Features

GOING

July 1984 Amy Hempel
Features
GOING
July 1984 Amy Hempel

GOING

AMY HEMPEL

A short story by AMY HEMPEL, a bright new talent whose first collection will be published next year

There is a typo on the hospital menu this morning. They mean, I think, that the pot roast tonight will be served with buttered noodles. But what it says here on my breakfast tray is that the pot roast will be severed with buttered noodles. Severed is not a word you want to see after flipping your car twice at sixty miles per and then landing side up in a ditch.

I did not spin out on a stretch of highway called "Blood Alley" or "Hospital Curve." I lost it on flat, dry road with no other car in sight. Here's why: In the desert I like to drive through binoculars. What I like about it is that things are two ways at once. Things are far away and close at the same time.

In the ditch, things were also two ways at once. The air was hot and my skin was needling cold.

"Son," the doctor said, "you shouldn't be alive."

The impact knocked two days out of my head, but all you can see is the cut on my chin. I total a car and get twenty stitches that keep me from shaving.

It's a good thing, too, that that is all it was. This hospital place, this clinic—it is not your City of Hope. The instruments don't come from a first-aid kit, they come from a toolbox. It's the desert. The walls of this room are not rose beige or sanitation-plant green. The walls are the color of old chocolate going chalky at the edges. And there's a worm smell. Though I could be mistaken about the smell. I'm given to olfactory hallucinations. When my parents' house was burning to the ground, I smelled smoke three states away.

Now I smell worms.

The doctor wants to watch me because I knocked my head, so I get to miss a few days of school. It's okay with me. I believe that 99 percent of what anyone does can effectively be postponed. Anyway, the accident was a learning experience. You know—pain teaches?

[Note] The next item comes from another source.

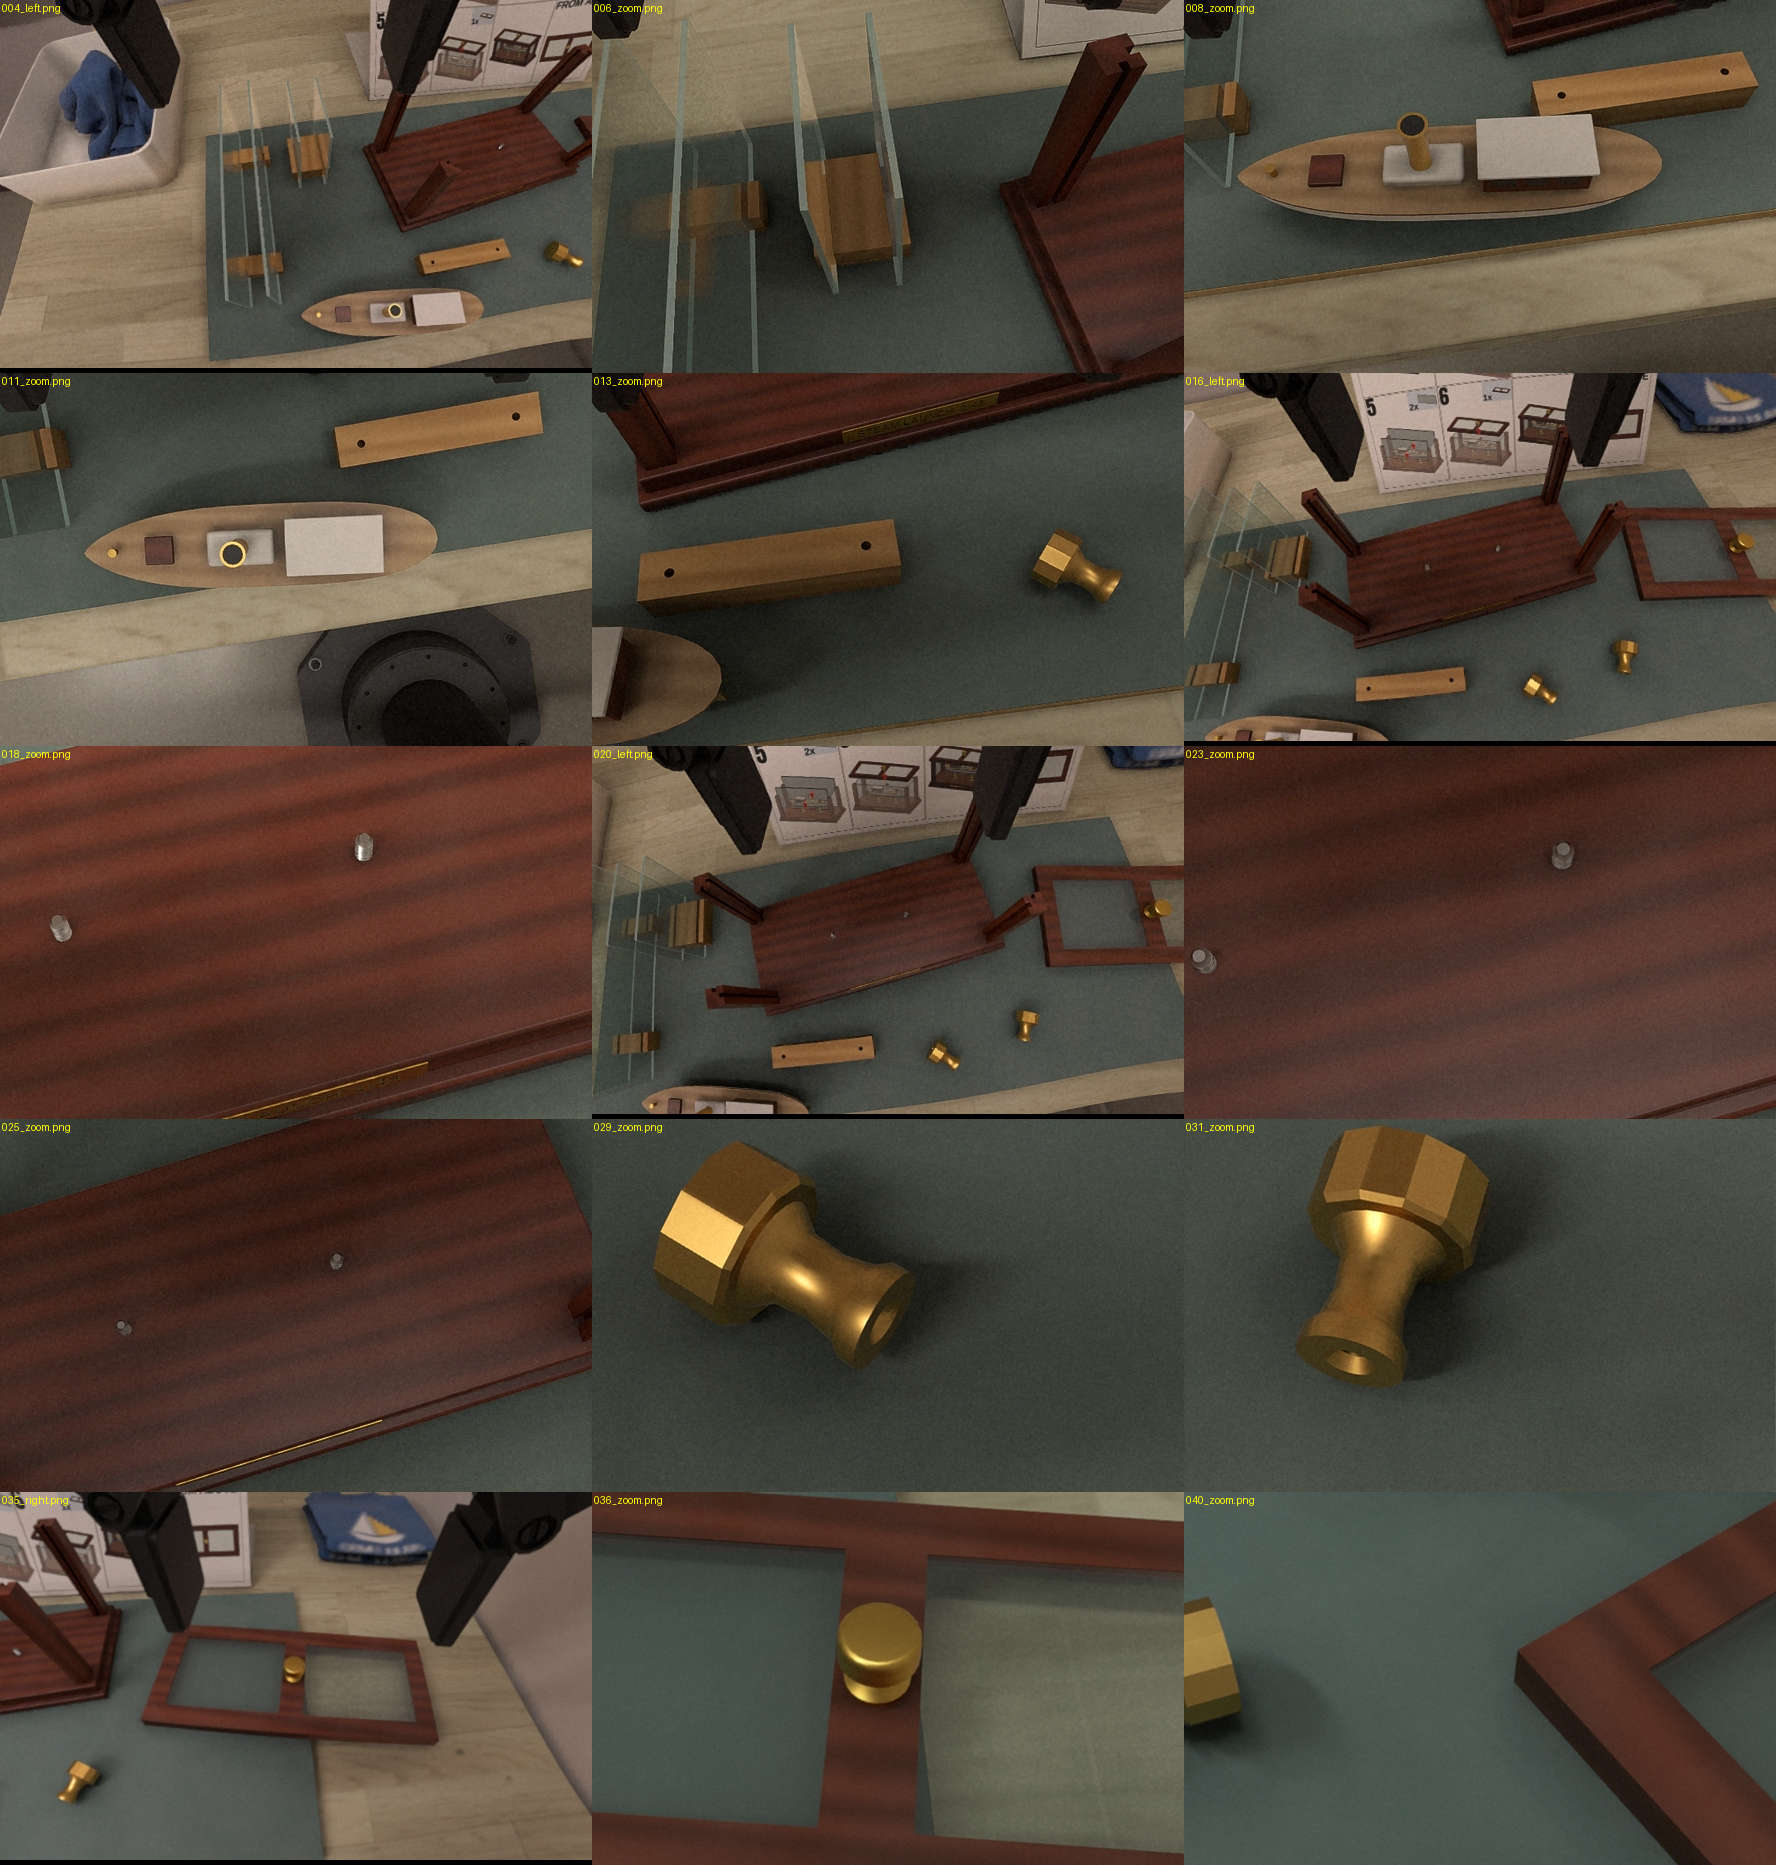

One of the nurses picked it up from there. She was bending over my bed, picking pebbles of safety glass out of my hair. "What do we learn from this?" she asked.

It was like that class at school where the teacher talked about Realization, about how you could realize something big in a commonplace thing. The example he gave, and he said it really happened, was that once while drinking orange juice he realized he would someday be dead. He wondered if we, his students, had had a similar realization.

Are you kidding? I thought. Once I cashed a paycheck and I realized it wasn't enough. Once I had food poisoning and I realized I was trapped in my body—but not as much as I wanted to be.

What interests me now is this memory thing. Why two days? Why two days? The last I know is not getting carded in a two-shark bar near the Bonneville flats. The bartender served me tequila and he left the bottle out. He asked me where I was going, and I said I was just going. Then he brought out a jar with a scorpion in it. He showed me how a drop of tequila on its tail makes a scorpion sting itself to death.

What happened after that?

Maybe those days will come back and maybe they will not. In the meantime, how's this: I can't even remember all I've forgotten.

I do remember the accident, though. I remember it was like the binoculars. You know—two ways. It was fast and it was slow, and both at the same time.

The pot roast wasn't bad. I ate every bit of it. I finished the green vegetables and the citrus vegetables too.

Now I'm waiting for the night nurse. She takes a blood pressure about this time. You could call this the high point of my day. That's because this nurse makes Tina Turner look like a sex change. Unfortunately, she's in love with the Lord.

But she's a sport, this nurse. When I can't sleep she brings in the telephone book. She sits by my bed and we look up funny names. Calliope Ziss and Maurice Pancake live in this community.

I like a woman in my room at night.

The night nurse smells like a Christmas candle. After she leaves the room, for a short time the room is like when she was here. She is not here, but she is.

It's not the same, but it makes me think of the night my mother died. Three states away, the smell in my room was the smell of her powdered face when she kissed me good night—that night she wasn't there.